Researchers have developed software to analyze MRI studies of the brain that could allow diagnosis of Alzheimer’s and of mild cognitive impairment, a lesser form of dementia that precedes the development of Alzheimer’s by several years. The research team show how their software program can accurately differentiate patients with mild cognitive impairment or Alzheimer’s from normal elderly individuals based on anatomic differences in brain structures known to be affected by Alzheimer’s.
“Traditionally Alzheimer’s has been diagnosed based on a combination of factors, such as a neurologic exam, detailed medical history and written tests of cognitive functioning, with neuroimaging used primarily to rule out other diseases such as stroke or a brain tumor,” says Rahul Desikan, lead author. “Our findings show the feasibility and importance of using automated, MRI-based neuroanatomic measures as a diagnostic marker for Alzheimer’s.”
The researchers note that mild cognitive impairment occurs in about 20 percent of elderly individuals, as many as 40 percent of those over 85 – 80 percent of whom develop Alzheimer’s within five or six years.
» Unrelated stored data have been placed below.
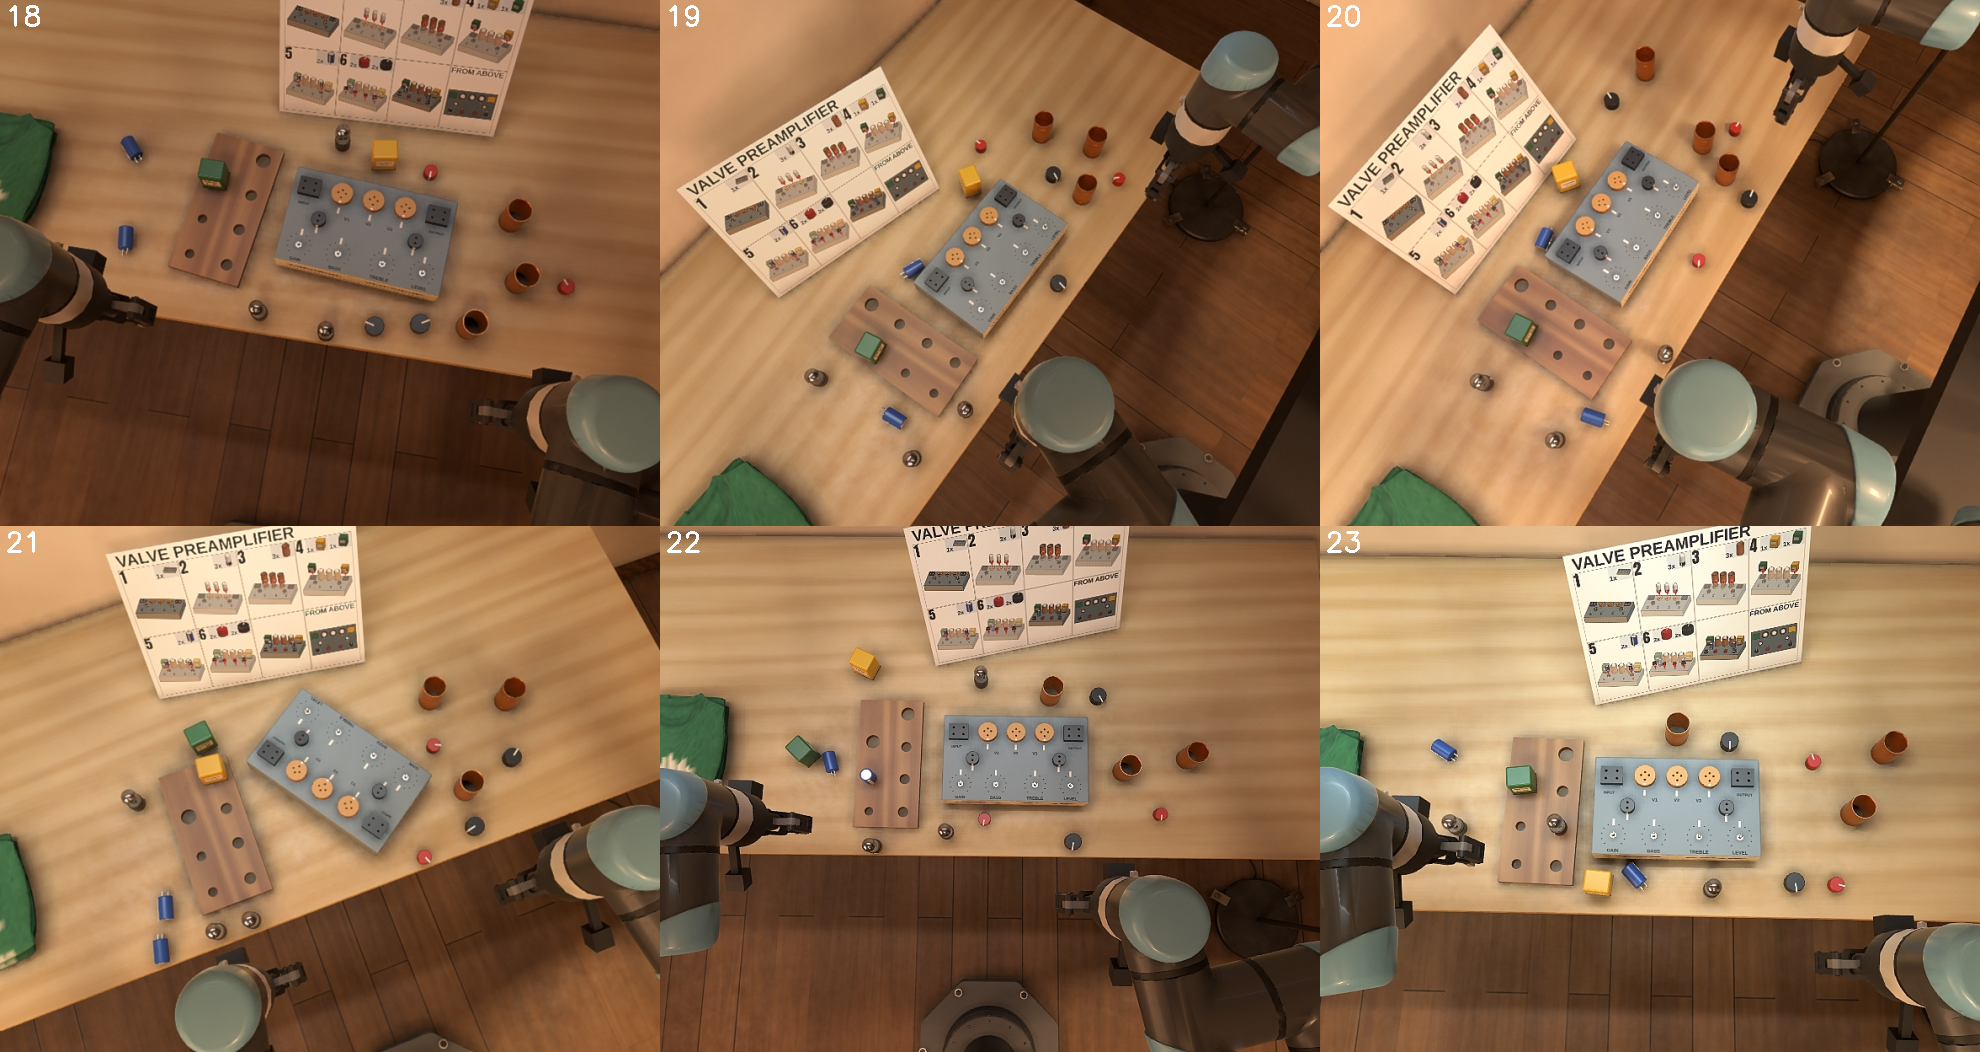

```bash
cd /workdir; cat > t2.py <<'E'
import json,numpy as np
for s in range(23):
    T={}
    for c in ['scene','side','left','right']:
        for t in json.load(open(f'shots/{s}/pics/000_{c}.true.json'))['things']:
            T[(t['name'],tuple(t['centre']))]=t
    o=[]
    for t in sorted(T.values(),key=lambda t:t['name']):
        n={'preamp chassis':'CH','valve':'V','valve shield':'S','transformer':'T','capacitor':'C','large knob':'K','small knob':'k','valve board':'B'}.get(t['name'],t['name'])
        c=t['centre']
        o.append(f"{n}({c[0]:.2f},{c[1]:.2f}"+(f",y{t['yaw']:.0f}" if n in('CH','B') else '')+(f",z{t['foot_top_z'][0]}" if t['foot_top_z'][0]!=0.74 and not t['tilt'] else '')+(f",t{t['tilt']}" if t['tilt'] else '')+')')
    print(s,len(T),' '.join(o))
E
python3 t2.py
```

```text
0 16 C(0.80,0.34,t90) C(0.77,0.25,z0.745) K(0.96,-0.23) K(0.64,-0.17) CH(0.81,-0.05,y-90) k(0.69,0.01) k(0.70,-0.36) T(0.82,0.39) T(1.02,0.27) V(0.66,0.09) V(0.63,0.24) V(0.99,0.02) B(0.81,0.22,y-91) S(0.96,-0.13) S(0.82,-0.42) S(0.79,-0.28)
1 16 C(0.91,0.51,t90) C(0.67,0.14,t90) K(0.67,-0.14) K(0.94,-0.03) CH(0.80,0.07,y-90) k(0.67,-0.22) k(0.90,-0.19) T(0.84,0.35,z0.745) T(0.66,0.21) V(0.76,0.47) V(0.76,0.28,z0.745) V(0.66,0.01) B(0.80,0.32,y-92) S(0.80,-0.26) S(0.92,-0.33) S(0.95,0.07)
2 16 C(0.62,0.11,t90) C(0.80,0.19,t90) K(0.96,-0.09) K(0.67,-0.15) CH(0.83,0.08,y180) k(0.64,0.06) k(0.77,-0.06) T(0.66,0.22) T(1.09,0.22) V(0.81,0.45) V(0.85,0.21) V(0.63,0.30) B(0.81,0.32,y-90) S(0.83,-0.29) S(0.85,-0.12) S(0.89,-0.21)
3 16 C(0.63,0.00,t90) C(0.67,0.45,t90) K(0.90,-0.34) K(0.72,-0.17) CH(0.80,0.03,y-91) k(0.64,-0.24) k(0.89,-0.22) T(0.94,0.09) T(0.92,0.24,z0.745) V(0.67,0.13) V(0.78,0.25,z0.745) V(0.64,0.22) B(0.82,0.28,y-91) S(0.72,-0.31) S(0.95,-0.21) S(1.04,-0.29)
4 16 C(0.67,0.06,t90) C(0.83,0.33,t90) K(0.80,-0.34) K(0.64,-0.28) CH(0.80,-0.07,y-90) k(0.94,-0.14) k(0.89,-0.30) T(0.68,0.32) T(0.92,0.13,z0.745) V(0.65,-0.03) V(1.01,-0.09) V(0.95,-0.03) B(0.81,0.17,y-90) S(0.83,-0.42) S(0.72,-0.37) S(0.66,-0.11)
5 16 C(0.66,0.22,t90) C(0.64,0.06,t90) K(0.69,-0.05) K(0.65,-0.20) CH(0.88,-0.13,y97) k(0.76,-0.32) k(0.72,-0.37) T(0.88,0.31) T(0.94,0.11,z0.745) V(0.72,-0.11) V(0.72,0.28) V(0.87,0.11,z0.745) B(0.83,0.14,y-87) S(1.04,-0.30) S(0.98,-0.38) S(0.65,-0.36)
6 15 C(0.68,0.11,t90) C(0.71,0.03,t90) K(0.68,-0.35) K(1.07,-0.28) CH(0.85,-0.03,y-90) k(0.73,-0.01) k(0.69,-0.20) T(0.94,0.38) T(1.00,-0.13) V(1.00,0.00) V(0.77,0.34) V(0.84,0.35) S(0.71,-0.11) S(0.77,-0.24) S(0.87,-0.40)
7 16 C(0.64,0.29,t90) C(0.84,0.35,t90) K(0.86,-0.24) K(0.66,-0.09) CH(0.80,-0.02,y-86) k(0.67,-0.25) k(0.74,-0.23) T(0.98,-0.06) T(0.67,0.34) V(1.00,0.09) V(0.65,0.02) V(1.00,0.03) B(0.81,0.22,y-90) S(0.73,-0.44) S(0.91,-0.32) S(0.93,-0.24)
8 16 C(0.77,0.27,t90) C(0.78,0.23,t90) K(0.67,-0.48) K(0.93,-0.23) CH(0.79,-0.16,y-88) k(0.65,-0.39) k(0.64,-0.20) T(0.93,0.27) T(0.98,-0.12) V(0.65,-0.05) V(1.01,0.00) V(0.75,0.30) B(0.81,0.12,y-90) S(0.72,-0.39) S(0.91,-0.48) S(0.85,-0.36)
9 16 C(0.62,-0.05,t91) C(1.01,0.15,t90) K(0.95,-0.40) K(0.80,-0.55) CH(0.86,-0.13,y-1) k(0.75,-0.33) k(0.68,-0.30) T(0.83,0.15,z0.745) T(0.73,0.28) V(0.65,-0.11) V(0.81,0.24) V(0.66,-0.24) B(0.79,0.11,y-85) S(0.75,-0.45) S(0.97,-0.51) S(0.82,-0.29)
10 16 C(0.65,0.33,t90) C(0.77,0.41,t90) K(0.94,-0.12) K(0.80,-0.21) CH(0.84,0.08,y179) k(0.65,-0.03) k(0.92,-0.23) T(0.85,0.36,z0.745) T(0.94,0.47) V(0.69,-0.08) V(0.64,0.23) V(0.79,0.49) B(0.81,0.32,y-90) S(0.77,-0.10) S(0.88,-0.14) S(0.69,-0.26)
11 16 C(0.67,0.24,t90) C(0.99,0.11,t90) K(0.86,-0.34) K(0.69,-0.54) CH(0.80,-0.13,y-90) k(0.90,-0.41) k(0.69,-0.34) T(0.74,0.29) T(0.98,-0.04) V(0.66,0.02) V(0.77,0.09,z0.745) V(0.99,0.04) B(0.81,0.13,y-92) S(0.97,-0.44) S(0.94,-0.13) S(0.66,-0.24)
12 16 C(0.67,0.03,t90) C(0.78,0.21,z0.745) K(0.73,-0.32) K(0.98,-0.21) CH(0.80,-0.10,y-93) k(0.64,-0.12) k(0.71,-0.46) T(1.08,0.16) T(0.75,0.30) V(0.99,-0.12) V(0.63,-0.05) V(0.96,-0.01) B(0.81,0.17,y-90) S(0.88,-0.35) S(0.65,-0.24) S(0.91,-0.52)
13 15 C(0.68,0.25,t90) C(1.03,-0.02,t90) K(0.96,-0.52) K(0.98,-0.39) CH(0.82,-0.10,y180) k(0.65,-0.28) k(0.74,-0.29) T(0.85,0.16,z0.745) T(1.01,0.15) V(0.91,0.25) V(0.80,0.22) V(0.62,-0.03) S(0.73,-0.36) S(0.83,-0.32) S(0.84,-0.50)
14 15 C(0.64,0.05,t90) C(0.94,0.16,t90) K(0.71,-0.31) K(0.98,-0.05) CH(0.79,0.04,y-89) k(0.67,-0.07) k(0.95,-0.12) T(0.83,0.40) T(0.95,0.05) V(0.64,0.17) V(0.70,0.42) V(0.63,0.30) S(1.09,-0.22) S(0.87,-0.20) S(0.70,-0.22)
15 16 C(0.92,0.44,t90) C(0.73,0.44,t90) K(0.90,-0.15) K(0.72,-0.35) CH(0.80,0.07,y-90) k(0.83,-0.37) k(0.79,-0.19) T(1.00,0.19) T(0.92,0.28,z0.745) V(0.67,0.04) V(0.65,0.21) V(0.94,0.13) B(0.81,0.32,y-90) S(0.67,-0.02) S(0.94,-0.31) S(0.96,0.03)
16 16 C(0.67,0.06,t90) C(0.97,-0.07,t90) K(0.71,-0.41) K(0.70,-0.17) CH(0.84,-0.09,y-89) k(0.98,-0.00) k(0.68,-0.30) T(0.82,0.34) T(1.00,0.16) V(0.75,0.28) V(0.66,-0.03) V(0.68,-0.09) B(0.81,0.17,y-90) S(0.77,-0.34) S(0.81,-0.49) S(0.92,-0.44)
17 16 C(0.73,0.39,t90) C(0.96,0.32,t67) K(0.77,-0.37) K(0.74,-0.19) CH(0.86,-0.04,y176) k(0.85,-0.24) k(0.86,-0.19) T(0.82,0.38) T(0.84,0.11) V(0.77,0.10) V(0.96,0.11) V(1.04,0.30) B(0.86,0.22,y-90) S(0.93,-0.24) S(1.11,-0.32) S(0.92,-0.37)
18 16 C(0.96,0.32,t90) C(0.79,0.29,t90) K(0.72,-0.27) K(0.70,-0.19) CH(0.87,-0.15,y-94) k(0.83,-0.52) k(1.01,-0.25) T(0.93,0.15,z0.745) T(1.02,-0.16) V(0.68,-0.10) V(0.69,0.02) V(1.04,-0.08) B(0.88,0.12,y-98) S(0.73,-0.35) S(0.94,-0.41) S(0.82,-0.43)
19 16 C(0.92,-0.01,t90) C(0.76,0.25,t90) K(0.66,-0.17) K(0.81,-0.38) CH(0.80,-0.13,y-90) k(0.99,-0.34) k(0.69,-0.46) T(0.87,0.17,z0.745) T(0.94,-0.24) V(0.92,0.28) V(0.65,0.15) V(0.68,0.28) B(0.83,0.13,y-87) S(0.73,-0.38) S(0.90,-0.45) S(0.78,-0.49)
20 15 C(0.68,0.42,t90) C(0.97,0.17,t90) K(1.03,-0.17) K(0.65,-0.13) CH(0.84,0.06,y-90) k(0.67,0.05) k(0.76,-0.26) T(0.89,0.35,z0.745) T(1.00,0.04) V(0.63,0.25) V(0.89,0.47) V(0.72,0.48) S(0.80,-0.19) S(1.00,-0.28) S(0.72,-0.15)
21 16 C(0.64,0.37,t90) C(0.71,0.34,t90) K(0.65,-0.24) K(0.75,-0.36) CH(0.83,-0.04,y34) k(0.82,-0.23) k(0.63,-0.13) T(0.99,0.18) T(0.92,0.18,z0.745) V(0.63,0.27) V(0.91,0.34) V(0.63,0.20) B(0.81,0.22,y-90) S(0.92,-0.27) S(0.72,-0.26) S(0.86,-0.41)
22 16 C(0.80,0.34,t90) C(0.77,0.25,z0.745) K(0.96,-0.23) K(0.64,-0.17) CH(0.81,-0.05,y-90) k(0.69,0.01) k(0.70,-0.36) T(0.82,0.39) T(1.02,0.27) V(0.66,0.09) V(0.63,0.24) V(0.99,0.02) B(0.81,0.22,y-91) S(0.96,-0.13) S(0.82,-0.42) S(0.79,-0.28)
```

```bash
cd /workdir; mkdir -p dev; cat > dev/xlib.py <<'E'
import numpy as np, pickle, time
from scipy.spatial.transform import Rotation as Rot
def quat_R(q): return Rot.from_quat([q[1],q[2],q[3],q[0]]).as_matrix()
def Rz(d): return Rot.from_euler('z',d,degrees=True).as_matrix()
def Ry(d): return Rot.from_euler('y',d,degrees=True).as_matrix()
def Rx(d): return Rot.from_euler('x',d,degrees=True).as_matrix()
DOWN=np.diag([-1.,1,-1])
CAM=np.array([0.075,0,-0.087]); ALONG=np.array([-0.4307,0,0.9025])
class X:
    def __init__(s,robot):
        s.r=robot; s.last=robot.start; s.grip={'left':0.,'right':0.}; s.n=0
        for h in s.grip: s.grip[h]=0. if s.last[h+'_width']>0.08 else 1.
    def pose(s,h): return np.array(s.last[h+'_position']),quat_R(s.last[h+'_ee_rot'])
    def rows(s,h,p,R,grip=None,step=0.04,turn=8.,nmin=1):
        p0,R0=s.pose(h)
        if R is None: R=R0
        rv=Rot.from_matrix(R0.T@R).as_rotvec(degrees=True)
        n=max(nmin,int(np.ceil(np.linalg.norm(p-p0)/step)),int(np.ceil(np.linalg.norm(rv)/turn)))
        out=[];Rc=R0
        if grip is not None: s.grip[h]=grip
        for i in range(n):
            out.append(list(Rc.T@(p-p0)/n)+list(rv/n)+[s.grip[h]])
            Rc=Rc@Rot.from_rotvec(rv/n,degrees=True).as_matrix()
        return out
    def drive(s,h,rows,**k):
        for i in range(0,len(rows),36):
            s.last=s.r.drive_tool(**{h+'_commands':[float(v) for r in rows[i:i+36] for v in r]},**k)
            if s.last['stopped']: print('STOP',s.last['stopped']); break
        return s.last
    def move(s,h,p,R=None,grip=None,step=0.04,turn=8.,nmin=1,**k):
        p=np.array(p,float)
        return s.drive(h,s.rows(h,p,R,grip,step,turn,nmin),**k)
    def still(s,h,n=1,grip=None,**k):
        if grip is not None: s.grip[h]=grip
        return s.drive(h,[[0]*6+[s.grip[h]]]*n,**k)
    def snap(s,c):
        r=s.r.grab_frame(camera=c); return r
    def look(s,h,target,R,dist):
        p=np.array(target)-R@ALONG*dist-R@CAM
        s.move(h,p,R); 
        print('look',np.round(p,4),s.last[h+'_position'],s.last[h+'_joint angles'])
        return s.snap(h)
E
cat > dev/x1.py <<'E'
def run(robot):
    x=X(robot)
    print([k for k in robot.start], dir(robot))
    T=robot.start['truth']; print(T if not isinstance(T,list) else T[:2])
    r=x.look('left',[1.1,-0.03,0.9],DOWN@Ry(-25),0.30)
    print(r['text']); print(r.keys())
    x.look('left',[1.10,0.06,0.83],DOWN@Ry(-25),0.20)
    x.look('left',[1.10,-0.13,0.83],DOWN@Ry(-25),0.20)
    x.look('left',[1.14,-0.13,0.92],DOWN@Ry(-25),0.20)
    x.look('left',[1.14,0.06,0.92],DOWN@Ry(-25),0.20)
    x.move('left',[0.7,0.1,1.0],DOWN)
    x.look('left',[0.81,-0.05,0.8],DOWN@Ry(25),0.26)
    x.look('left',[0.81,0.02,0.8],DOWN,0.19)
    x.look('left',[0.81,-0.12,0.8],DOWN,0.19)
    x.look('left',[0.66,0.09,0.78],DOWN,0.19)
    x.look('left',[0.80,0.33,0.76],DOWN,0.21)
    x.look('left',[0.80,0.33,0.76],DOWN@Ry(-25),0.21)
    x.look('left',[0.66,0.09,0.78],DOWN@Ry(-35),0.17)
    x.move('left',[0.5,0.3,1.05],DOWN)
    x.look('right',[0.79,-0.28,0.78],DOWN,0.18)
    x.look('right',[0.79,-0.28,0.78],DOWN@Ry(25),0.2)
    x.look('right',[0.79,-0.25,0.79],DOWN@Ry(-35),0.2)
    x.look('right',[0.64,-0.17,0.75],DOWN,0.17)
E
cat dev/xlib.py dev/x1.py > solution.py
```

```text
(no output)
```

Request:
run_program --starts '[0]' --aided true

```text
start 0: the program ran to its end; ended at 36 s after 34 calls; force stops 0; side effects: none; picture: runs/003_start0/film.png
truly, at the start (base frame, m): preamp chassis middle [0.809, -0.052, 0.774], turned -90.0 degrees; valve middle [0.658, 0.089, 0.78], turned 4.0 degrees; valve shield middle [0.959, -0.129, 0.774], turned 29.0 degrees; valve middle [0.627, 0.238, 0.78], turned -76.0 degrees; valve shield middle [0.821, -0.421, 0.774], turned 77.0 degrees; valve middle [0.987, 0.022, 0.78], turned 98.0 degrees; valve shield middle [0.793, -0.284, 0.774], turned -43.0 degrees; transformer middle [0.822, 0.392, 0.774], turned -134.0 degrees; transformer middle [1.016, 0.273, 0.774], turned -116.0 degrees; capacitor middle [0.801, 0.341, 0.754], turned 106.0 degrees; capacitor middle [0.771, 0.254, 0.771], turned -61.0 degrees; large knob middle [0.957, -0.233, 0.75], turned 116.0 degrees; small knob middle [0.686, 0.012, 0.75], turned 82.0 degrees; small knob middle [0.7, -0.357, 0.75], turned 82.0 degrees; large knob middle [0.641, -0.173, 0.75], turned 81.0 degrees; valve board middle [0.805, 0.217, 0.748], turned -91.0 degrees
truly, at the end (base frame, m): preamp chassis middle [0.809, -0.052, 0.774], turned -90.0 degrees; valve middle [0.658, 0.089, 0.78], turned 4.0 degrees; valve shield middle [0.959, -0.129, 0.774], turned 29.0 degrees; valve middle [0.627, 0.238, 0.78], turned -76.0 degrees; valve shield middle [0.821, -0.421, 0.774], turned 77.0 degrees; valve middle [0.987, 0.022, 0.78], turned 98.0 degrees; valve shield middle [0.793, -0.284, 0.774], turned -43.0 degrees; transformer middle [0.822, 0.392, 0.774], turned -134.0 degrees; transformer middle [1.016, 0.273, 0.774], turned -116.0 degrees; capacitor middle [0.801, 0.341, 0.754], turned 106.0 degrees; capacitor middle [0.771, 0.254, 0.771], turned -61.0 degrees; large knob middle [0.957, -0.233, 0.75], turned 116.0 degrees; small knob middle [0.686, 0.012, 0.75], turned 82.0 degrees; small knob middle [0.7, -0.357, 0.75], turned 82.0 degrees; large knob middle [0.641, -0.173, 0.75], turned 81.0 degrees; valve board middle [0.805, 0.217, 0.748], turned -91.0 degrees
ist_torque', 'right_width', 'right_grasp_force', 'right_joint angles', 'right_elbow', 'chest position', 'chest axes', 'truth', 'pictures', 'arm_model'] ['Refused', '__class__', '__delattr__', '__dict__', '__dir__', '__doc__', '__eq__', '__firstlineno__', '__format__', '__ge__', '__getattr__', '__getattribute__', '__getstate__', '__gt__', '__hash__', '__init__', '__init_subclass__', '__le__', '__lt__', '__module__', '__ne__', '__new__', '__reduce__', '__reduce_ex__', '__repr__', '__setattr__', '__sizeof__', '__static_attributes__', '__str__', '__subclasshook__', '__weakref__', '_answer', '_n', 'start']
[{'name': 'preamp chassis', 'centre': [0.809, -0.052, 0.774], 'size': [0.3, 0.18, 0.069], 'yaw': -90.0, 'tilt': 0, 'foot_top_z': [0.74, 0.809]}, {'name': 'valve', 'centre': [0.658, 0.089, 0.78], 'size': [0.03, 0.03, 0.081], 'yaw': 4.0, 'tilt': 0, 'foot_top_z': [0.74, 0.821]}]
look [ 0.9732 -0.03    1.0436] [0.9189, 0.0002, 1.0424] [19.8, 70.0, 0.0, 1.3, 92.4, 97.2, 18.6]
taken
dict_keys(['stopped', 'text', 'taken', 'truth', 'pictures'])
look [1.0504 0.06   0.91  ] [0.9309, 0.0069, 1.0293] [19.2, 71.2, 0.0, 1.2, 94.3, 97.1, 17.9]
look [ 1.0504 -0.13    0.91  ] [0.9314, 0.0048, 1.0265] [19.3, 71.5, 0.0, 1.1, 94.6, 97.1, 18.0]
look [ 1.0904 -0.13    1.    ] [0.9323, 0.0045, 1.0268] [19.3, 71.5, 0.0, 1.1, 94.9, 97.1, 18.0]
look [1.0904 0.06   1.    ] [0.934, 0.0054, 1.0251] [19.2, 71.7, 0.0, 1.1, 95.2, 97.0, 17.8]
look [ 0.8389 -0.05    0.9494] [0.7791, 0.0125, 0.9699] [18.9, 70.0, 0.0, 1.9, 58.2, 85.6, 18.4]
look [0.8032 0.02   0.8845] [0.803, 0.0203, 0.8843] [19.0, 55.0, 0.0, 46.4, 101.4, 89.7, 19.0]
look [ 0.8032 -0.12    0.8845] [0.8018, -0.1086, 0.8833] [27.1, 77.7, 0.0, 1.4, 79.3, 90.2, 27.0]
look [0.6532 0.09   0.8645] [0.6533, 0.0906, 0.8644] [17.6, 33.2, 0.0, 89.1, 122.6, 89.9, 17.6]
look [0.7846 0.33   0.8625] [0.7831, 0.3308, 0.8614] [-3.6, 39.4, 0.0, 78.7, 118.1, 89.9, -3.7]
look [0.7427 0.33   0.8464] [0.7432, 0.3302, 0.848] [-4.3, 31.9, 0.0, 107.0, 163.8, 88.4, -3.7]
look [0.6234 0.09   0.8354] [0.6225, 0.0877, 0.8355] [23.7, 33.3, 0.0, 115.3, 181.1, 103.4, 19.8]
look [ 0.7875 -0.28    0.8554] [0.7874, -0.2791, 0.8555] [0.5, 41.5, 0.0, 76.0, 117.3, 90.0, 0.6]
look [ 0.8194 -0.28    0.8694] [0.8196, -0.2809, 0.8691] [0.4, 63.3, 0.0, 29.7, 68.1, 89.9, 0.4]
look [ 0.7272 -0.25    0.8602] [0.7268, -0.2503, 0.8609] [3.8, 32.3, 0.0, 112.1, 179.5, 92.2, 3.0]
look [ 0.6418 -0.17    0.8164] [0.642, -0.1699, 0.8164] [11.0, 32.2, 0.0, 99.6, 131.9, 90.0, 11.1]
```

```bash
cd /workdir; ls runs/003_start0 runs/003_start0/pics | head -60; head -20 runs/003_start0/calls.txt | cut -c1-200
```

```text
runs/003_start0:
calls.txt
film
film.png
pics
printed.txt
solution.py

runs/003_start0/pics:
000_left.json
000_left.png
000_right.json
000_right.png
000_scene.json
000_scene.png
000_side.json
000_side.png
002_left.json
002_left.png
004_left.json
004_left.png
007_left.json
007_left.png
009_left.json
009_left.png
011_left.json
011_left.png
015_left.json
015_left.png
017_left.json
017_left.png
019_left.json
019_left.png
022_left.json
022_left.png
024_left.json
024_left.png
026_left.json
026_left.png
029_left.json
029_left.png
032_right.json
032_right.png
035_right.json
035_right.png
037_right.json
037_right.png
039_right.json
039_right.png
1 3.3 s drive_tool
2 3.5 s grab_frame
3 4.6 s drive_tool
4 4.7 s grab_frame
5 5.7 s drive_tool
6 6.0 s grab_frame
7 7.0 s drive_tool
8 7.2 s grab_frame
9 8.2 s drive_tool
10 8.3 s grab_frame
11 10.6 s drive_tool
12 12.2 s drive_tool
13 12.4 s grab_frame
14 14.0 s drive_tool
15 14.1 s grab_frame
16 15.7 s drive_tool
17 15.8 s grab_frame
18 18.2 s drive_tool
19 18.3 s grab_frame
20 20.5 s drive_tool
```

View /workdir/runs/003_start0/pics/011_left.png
Since treatments that may slow the progression of Alzheimer’s are in development, the ability to treat patients in the earliest stages of the disease may significantly delay progression to dementia. To investigate whether MR imaging can produce diagnostic markers for mild cognitive impairment and Alzheimer’s, the research team used FreeSurfer, an openly available imaging software package to examine a number of neuroanatomic regions across a range of normal individuals and patients with mild cognitive impairment and Alzheimer’s.
In the first phase of the study, the investigators examined MR images of 97 elderly individuals, some who had been determined to have mild cognitive impairment and others who were cognitively normal. Analyzing those images identified three regions of the brain where structural differences distinguished the normal controls from participants with mild cognitive impairment with an accuracy of 91 percent. Earlier pathological and imaging studies have found evidence of early Alzheimer’s in these three areas, the hippocampus, entorhinal cortex and the supramarginal gyrus.
To validate the accuracy and assess the reliability of the first-phase observations, the investigators analyzed imaging data from 216 individuals in the Alzheimer’s Disease Neuroimaging Database, 94 of whom were normal, 58 who had mild cognitive impairment at the time of imaging and went on to develop dementia, and 65 who had probable Alzheimer’s based on their clinical symptoms. These participants also had a series of neuropsychological tests, and samples of cerebrospinal fluid were available for many of them.
Automated MRI measures of the same three areas identified in the first phase, entorhinal cortex, hippocampus, and supramarginal gyrus, discriminated individuals with mild cognitive impairment from normal elderly controls with 95 percent accuracy, and patients with Alzheimer’s were discriminated from normal controls with 100 percent accuracy. The MRI measures also were significantly correlated with clinical and cognitive tests of dementia, particularly memory decline, and with biomarkers of cellular pathology such as the Alzheimer’s associated forms of the tau and amyloid proteins.
“Our results indicate that these automated MRI measures are one effective way of identifying individuals in the earliest stages of Alzheimer’s, but before this technology can be used clinically, several follow-up studies need to be done,” says Desikan. “Those include determining whether these automated MRI measures can accurately predict which individuals with mild cognitive impairment will progress to Alzheimer’s; seeing if they can differentiate Alzheimer’s from other neurodegenerative diseases; assessing how these measures do at early diagnosis, compared to other measures such as cellular biomarkers; and then validating all of these findings against the gold standard for diagnosis, postmortem examination of brain tissue.”